Doron echoed that statement. "They have a different approach. They really are trying to reach that zero COVID status, but that in it itself will affect supply chains and other things like that."

Is BA.2 in Massachusetts?

Health experts said as far back as February that stealth omicron was probably already in Massachusetts.

When asked at the time how likely it was that the new subvariant was in Massachusetts already, Doron said, "Pretty likely."

"What we've learned is that, variants that are seen in other parts of the country don't always take hold here, but they always get here to some extent," she said. "So I think that we will find out that we have BA.2 in Massachusetts any day now."

Later that same week, Massachusetts General Hospital said stealth omicron had been identified in the state.

The Centers for Disease Control and Prevention reported earlier this week that the BA.2 subvariant makes up nearly a quarter of all coronavirus variants now circulating in the U.S. And in states such as Connecticut, Maine, Massachusetts, New Hampshire, Vermont and Rhode Island, the subvariant now makes up about 38.6% of total cases.

What else should you know?

Based on how quickly new variants have arisen, some experts suggest the next one could arrive as early as May.

Health officials say they are certainly expecting more variants to emerge, but it remains unclear if such variants will be more or less severe than previous strains.

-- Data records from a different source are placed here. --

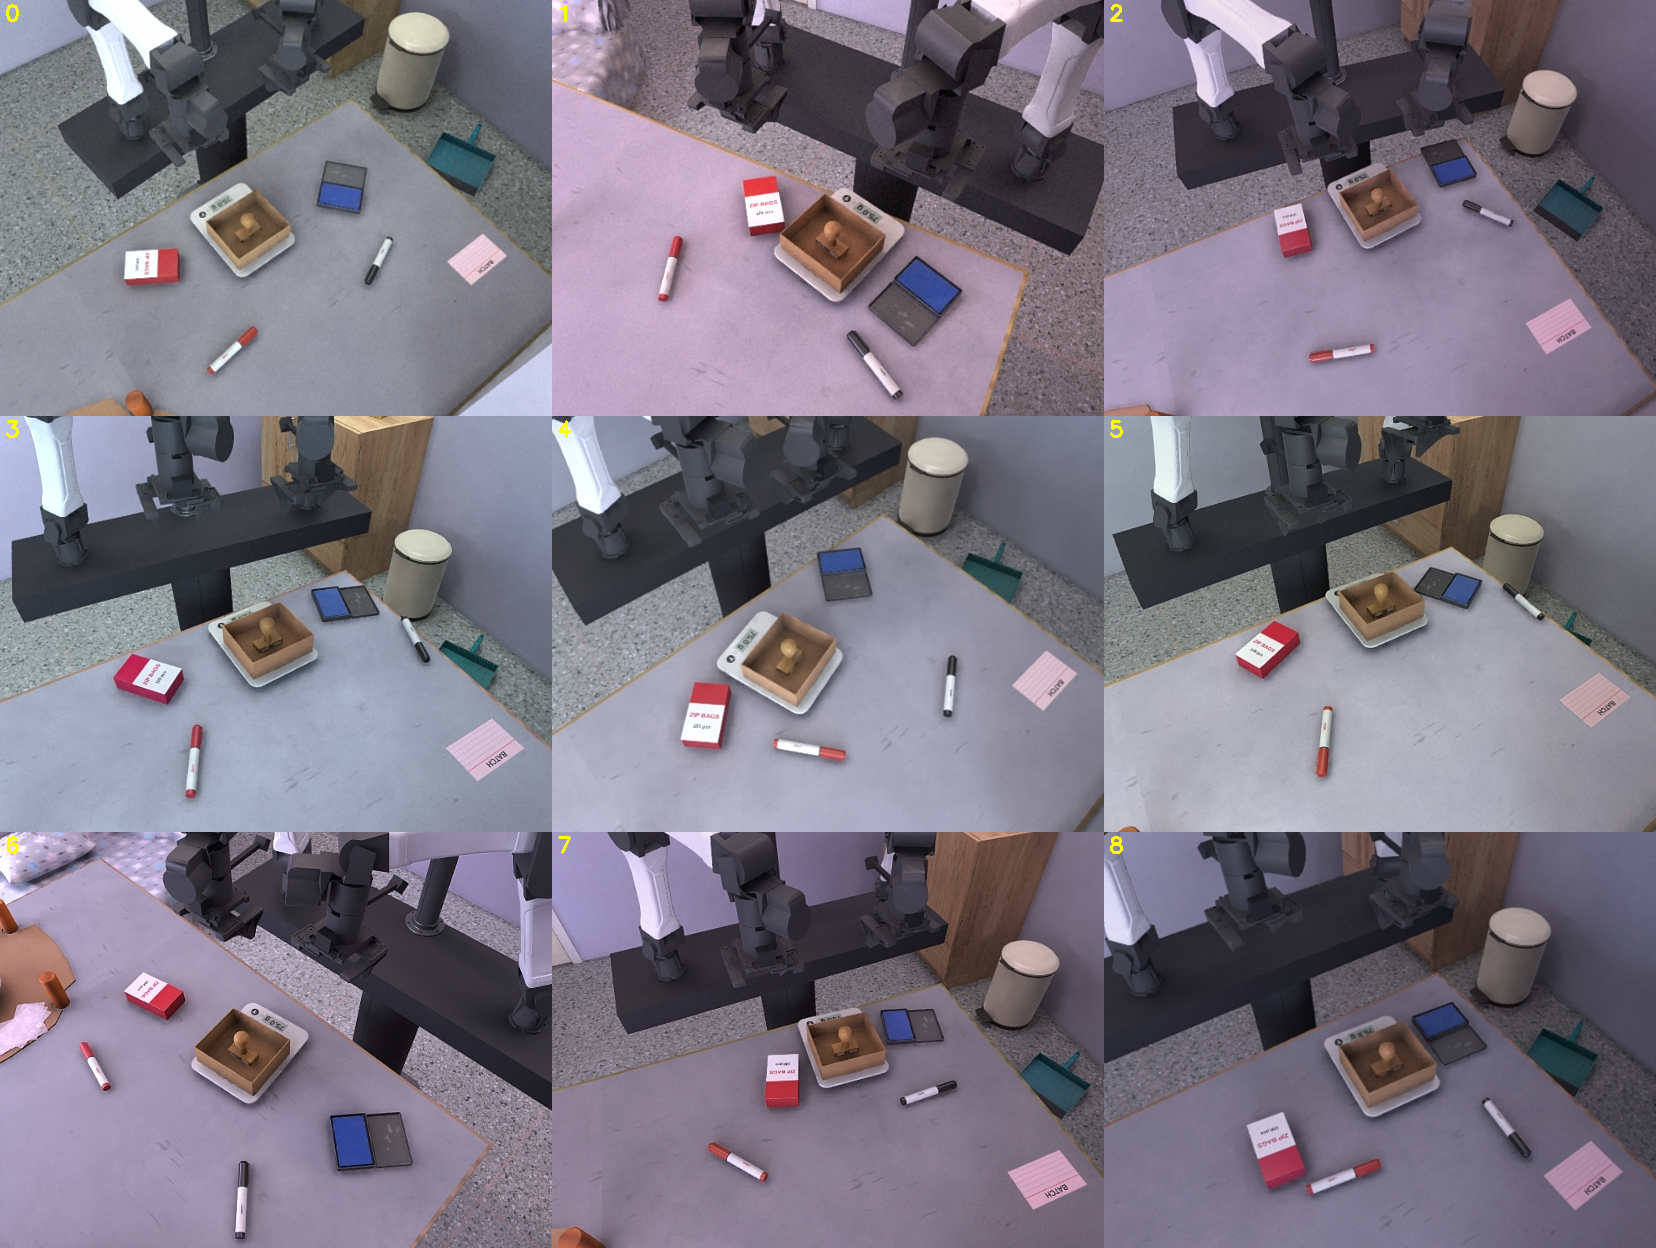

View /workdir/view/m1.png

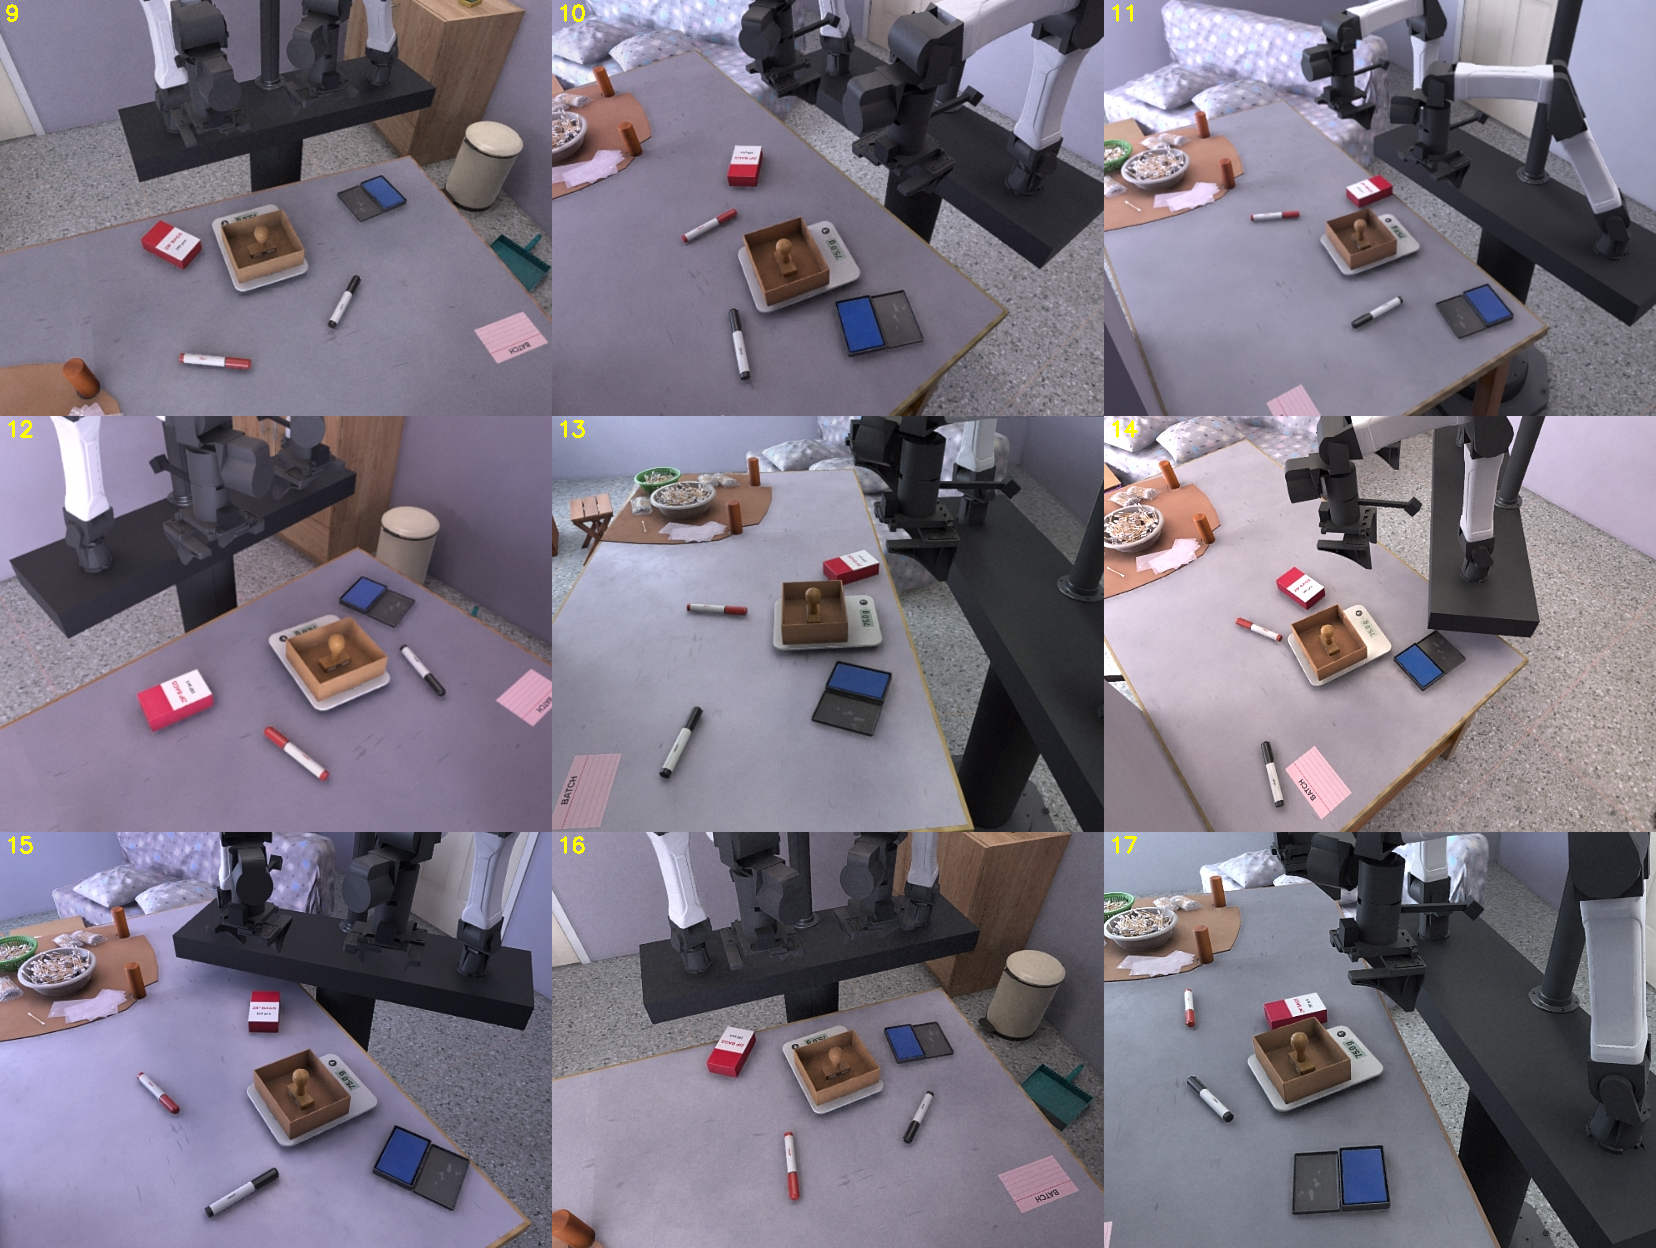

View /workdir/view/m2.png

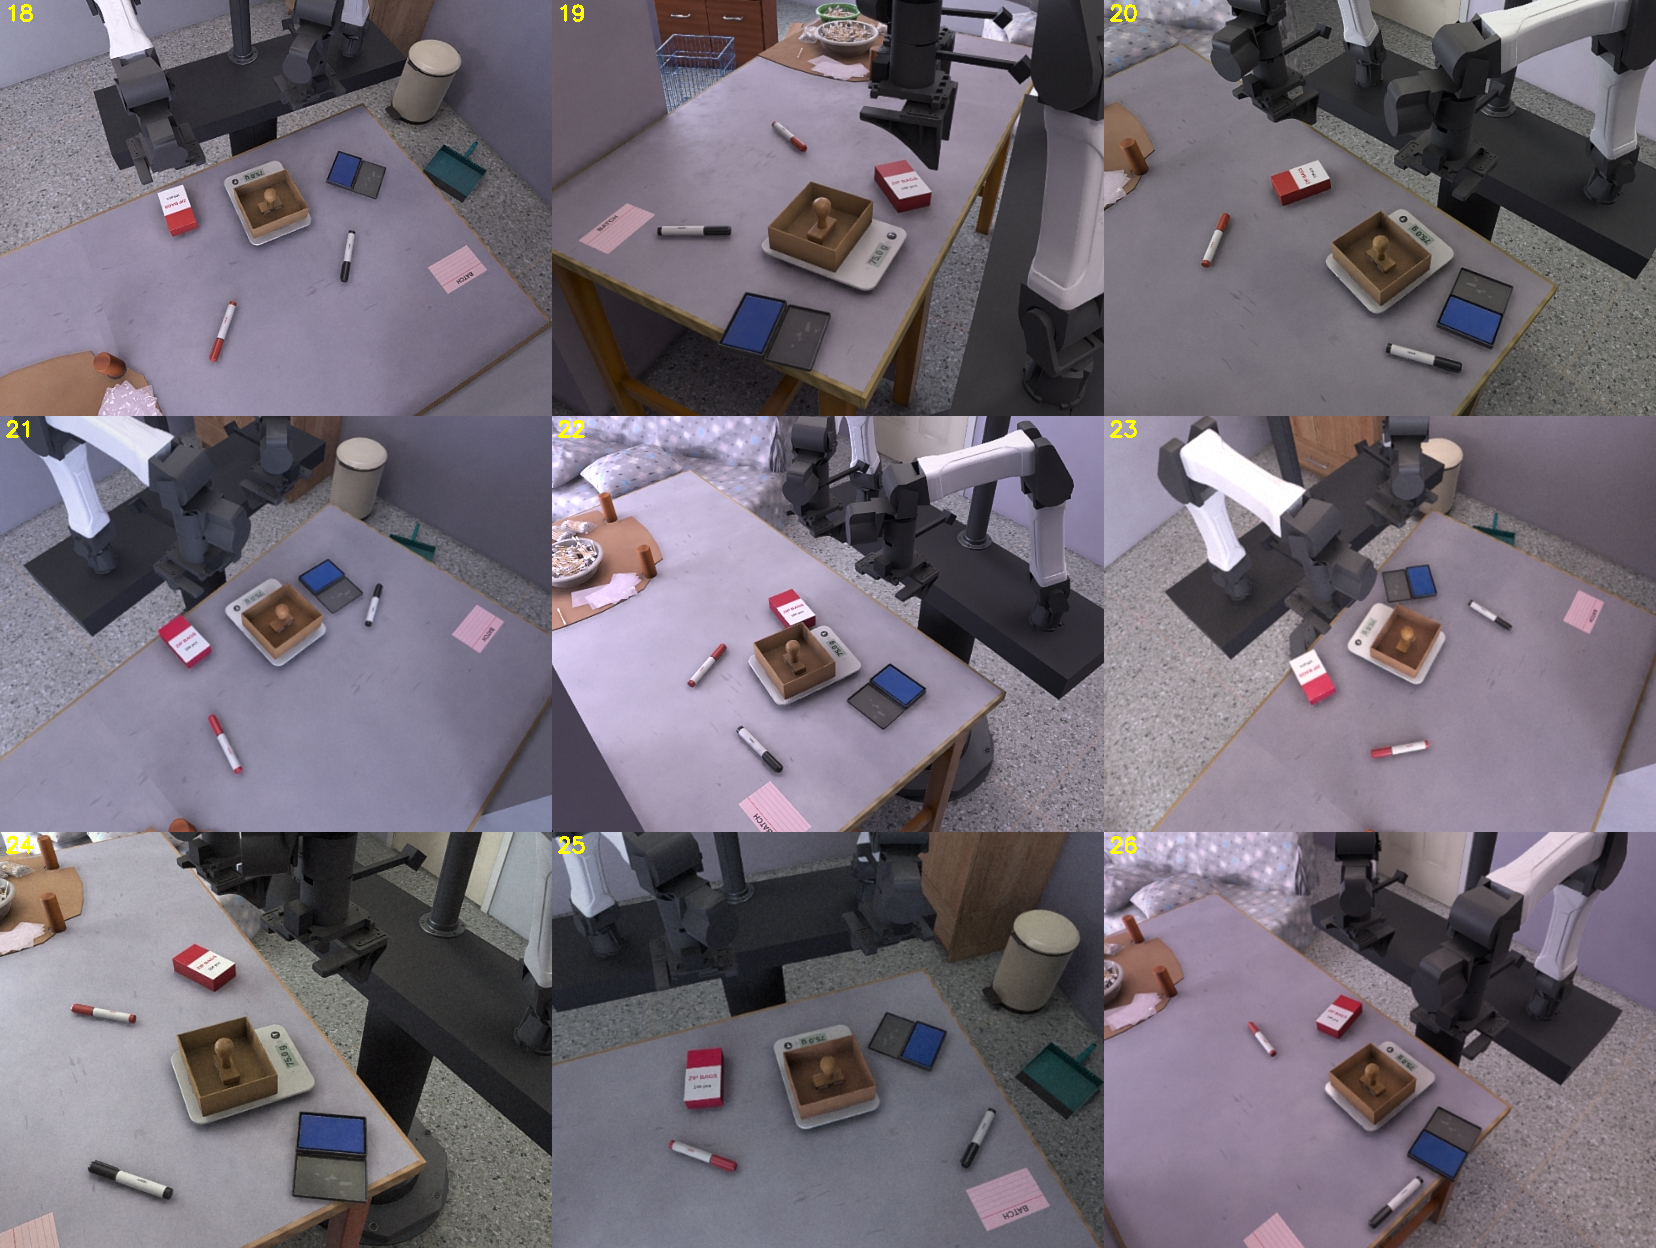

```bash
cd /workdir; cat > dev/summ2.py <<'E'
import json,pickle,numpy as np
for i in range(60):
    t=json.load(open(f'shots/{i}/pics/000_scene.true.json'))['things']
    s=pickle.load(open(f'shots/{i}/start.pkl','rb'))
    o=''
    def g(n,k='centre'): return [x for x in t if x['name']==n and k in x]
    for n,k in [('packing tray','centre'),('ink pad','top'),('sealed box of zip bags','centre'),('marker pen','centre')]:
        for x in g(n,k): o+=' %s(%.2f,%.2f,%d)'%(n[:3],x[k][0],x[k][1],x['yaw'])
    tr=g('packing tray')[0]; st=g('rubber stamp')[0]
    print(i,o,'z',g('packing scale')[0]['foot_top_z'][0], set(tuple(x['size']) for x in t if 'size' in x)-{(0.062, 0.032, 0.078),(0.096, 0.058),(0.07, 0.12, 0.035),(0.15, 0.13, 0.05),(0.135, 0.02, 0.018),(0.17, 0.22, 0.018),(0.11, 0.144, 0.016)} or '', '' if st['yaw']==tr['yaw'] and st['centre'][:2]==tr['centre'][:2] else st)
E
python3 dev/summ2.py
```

The biggest indicator of how severe a new variant could be comes from immunity and vaccination, experts agree.

"People seem to forget or not really understand that when you get vaccinated, you're less likely to be infected and because you're less likely to be infected, you're less likely to transmit," Assoumou said earlier this year.

"Even if you became infected, you will shed for shorter periods of time because you will you will have a more rapid clearance of the virus," added Kuritzkes. "That you're going to be infectious for a shorter period of time is a very important point, because that's how vaccination helps to contribute to the control of disease."